A similar instruction was given in the case of C. & A. R. R. Co. v. O’Neil, 172 Ill. 527 (at page 531), in an action which charged that “ the several acts of the defendant set out as the cause of the killing were done negligently, recklessly, wantonly and willfully.”
It may be conceded as possible that proof of appellee’s declaration might also prove the case presented by this instruction, but it must then be also conceded that appellant, if such a case was charged against it in the declaration, might interpose a distinct defense; and consequently that it was entitled to notice of reliance on such an action before it should be required to answer. That the case so set out in the instruction is a separate and distinct cause of action, and foreign to-the issues, is patent; for it imputes to the acts of appellant, as alleged and proved, a form of negligence quite variant from that imputed to those acts in the declaration; and which forms of negligence are now too well differentiated, in a legal sense, to become confused in a case where only one is charged. If it was intended by the instruction to say that slight negligence is not necessarily incompatible with due and ordinary care, the form of expression is not adapted to a plain statement of that proposition, and would be misleading.

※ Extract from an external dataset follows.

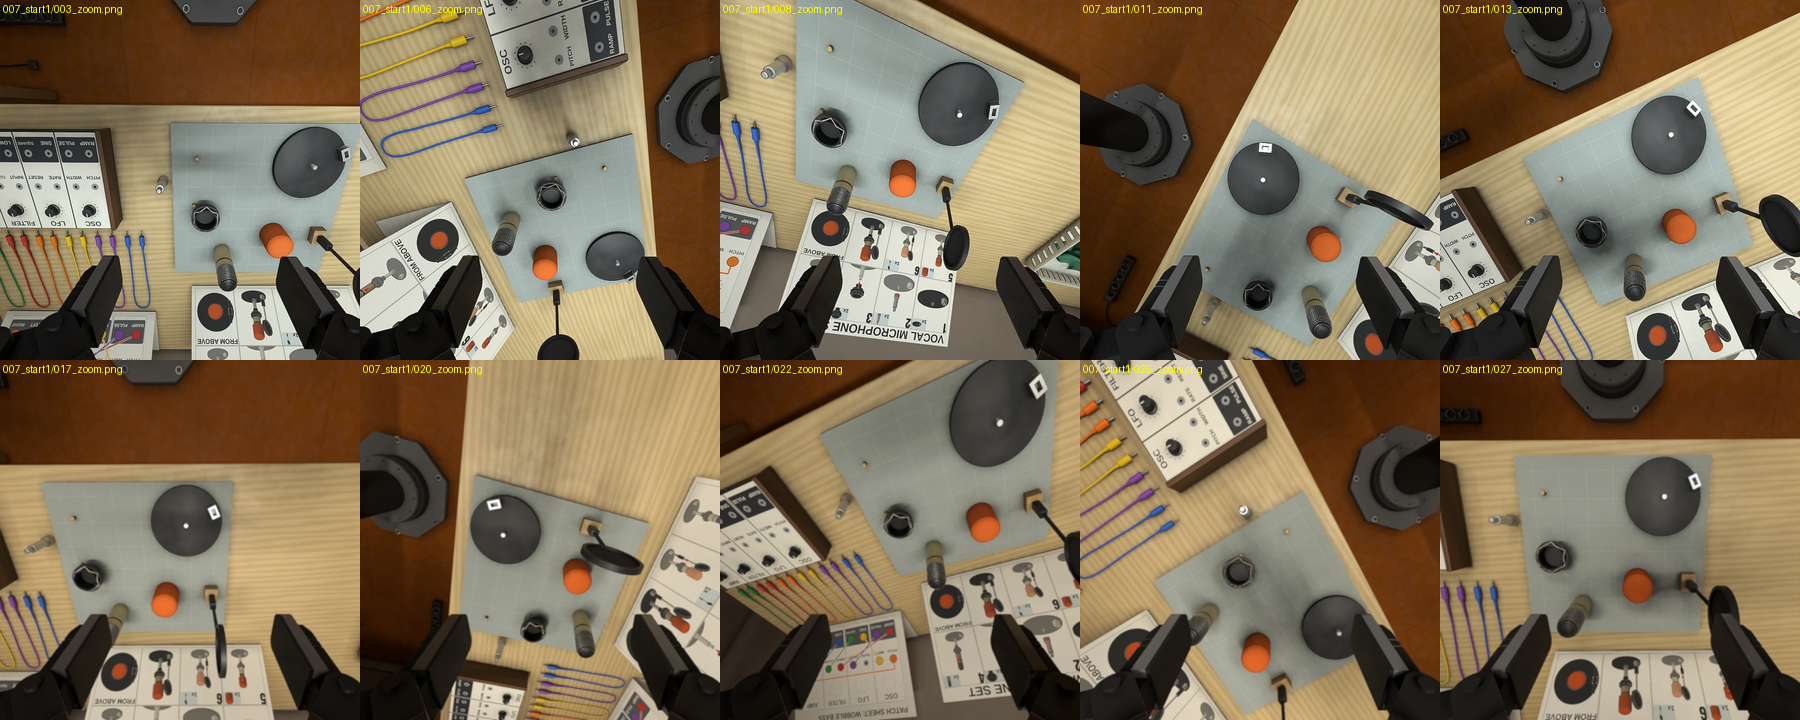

In I. C. R. R. Co. v. Sanders, 166 Ill. 270 (at page 281), the court say : “ It is a familiar rule that instructions should be predicated on the evidence in the case, and we are also of the opinion that they should be confined to the issues in the case.” And in Ebsery v. Chicago City Ry. Co., 164 Ill. 518, and cases there cited, and also C. & E. I. Ry. Co. v. Kneirim, 152 Ill. 458; it is the “expression of the court that a party must recover, if at all, on and according to the case he has made for himself in his declaration. The trend of these views as expressed is, then, that the giving of an instruction susceptible of the criticism imposed upon the one under discussion, is erroneous in the case where the evidence is conflicting and the issues sharply drawn.
So, when it is considered that the jury was aslced to apply this instruction to the facts of this case, and that they did so, the court is constrained to believe that it was misleading.
Therefore the judgment of the Circuit Court is reversed and the cause remanded.